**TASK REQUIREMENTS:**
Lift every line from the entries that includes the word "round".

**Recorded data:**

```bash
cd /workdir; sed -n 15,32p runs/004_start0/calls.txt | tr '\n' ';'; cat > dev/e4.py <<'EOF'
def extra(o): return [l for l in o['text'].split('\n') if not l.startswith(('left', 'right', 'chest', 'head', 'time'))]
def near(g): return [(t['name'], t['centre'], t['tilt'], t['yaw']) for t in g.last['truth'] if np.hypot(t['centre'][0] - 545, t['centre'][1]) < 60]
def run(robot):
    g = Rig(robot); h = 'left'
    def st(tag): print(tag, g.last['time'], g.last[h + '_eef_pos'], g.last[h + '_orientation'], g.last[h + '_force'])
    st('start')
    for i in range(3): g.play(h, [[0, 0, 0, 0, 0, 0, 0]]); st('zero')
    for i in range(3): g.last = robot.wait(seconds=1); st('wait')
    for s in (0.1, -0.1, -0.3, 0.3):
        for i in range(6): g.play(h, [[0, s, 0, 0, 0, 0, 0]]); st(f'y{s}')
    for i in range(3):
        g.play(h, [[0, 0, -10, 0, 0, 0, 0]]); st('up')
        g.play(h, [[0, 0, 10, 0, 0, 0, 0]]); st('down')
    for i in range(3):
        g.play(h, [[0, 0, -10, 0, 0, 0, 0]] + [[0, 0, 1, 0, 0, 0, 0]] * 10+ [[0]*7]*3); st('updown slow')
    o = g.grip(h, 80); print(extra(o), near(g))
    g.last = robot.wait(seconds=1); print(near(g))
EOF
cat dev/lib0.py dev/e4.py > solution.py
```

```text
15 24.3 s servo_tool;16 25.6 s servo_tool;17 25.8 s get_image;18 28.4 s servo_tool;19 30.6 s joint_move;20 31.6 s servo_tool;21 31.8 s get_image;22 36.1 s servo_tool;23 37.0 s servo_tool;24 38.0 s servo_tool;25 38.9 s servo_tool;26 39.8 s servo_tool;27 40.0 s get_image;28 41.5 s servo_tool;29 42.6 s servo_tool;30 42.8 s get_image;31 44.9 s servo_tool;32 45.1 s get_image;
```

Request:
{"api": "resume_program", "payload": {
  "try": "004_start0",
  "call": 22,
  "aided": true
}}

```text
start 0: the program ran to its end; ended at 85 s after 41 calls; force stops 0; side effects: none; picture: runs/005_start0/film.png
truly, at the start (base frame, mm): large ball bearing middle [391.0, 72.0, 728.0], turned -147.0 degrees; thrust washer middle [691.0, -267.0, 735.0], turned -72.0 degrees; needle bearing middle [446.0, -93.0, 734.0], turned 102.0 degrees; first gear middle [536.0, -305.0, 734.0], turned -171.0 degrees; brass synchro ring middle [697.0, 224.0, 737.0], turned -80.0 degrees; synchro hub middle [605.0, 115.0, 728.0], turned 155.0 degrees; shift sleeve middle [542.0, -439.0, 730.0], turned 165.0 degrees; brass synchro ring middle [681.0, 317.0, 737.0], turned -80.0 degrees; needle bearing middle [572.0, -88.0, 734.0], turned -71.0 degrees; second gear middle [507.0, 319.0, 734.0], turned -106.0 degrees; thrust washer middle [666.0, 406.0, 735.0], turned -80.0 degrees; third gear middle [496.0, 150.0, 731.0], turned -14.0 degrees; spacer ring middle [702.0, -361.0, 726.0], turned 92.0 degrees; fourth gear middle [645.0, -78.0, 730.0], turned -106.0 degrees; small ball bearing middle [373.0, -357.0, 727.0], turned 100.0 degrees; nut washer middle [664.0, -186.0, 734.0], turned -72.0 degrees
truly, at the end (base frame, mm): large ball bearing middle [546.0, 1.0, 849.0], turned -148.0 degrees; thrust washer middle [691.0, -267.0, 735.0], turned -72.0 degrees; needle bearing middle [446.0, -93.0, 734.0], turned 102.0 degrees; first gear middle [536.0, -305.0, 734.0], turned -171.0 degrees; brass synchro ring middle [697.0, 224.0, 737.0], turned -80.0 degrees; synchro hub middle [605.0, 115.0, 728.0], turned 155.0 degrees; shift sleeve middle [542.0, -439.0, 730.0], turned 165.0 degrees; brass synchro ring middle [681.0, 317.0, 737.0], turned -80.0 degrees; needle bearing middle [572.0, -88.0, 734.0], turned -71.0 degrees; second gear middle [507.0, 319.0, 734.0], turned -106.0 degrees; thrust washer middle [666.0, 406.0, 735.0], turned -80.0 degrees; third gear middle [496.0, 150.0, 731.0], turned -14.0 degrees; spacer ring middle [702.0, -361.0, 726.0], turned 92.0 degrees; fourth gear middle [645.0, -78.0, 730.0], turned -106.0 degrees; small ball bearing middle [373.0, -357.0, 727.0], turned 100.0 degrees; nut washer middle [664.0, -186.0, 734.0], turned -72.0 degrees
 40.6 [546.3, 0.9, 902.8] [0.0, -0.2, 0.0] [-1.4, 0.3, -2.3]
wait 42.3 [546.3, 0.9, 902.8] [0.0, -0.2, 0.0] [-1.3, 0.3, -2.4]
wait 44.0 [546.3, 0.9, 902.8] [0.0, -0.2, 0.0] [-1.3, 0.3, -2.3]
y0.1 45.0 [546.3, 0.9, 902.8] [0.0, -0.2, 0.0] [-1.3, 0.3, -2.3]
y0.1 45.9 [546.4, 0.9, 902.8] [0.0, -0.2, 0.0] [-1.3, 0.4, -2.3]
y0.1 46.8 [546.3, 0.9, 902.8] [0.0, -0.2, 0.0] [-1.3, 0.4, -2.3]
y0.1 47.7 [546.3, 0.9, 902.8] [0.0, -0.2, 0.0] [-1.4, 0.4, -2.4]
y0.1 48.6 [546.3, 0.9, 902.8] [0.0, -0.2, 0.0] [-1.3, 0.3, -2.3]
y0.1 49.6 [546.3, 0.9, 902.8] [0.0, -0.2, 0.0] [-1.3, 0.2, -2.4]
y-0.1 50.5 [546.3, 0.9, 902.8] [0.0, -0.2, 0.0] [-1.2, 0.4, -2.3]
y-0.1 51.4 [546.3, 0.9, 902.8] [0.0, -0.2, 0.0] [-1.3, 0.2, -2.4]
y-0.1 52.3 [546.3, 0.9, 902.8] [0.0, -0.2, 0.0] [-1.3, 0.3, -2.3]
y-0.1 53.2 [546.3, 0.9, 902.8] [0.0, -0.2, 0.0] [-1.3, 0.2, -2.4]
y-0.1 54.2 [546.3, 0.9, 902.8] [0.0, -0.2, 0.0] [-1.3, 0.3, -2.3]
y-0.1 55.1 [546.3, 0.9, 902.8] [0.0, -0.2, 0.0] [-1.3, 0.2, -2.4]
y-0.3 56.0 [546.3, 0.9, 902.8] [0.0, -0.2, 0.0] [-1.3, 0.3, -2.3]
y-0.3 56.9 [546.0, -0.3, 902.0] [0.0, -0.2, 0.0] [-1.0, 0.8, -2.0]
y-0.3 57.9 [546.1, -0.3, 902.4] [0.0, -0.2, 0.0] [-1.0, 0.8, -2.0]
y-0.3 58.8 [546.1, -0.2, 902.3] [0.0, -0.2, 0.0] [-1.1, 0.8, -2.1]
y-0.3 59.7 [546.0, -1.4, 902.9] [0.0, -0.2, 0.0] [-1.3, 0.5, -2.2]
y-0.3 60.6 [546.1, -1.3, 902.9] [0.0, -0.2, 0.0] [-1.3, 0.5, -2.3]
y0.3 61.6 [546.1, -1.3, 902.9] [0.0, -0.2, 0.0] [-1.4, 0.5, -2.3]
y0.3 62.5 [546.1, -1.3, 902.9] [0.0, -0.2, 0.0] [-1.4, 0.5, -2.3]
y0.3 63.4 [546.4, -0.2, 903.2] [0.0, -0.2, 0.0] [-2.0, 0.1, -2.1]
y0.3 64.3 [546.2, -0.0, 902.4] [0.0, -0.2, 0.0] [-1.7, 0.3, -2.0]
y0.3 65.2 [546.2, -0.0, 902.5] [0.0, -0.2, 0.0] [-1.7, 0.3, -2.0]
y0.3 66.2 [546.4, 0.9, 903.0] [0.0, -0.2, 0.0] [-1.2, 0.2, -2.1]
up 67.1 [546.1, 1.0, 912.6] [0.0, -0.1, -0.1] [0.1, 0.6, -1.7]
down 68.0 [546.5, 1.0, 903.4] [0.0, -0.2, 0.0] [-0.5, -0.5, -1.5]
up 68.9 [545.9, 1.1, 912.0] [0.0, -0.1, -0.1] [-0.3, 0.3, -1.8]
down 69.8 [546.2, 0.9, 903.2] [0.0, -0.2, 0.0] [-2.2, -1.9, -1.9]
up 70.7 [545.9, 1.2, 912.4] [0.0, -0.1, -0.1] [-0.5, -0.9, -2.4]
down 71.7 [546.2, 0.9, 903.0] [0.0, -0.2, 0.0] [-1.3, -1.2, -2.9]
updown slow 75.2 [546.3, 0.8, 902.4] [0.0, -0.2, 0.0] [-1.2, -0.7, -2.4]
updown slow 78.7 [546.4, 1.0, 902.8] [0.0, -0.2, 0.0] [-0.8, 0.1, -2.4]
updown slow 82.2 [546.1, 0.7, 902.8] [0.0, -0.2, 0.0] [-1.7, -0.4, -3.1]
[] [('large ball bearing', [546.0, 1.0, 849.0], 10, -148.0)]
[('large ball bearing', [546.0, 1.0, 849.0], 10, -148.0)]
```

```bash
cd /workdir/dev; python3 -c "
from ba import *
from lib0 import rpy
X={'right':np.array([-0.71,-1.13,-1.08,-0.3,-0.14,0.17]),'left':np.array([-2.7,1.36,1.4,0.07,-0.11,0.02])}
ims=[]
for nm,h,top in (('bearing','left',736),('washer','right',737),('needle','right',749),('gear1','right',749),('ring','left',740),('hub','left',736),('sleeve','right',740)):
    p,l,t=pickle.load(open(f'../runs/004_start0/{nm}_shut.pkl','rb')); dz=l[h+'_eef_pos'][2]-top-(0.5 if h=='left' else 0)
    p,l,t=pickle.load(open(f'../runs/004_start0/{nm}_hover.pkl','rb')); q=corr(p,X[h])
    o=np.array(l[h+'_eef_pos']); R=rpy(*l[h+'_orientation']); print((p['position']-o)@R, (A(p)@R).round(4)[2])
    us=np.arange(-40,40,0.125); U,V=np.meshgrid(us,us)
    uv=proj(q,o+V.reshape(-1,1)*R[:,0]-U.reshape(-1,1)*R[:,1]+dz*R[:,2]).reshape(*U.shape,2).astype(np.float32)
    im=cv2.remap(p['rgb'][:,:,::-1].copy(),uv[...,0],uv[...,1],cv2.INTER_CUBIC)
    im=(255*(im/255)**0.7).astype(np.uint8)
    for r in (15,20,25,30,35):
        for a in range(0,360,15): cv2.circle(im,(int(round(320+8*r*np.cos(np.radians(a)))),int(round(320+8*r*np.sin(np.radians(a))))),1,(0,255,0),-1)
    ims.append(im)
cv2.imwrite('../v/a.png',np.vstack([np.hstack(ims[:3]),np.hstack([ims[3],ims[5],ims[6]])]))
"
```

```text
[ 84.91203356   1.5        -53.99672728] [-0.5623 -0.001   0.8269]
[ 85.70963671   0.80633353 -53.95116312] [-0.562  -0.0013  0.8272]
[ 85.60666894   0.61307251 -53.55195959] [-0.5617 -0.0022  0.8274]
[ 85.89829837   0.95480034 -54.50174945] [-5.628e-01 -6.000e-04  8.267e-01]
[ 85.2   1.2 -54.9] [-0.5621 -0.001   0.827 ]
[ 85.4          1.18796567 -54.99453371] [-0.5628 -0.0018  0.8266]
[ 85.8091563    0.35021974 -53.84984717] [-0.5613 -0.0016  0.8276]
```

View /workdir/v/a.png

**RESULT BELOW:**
    o=np.array(l[h+'_eef_pos']); R=rpy(*l[h+'_orientation']); print((p['position']-o)@R, (A(p)@R).round(4)[2])
        for a in range(0,360,15): cv2.circle(im,(int(round(320+8*r*np.cos(np.radians(a)))),int(round(320+8*r*np.sin(np.radians(a))))),1,(0,255,0),-1)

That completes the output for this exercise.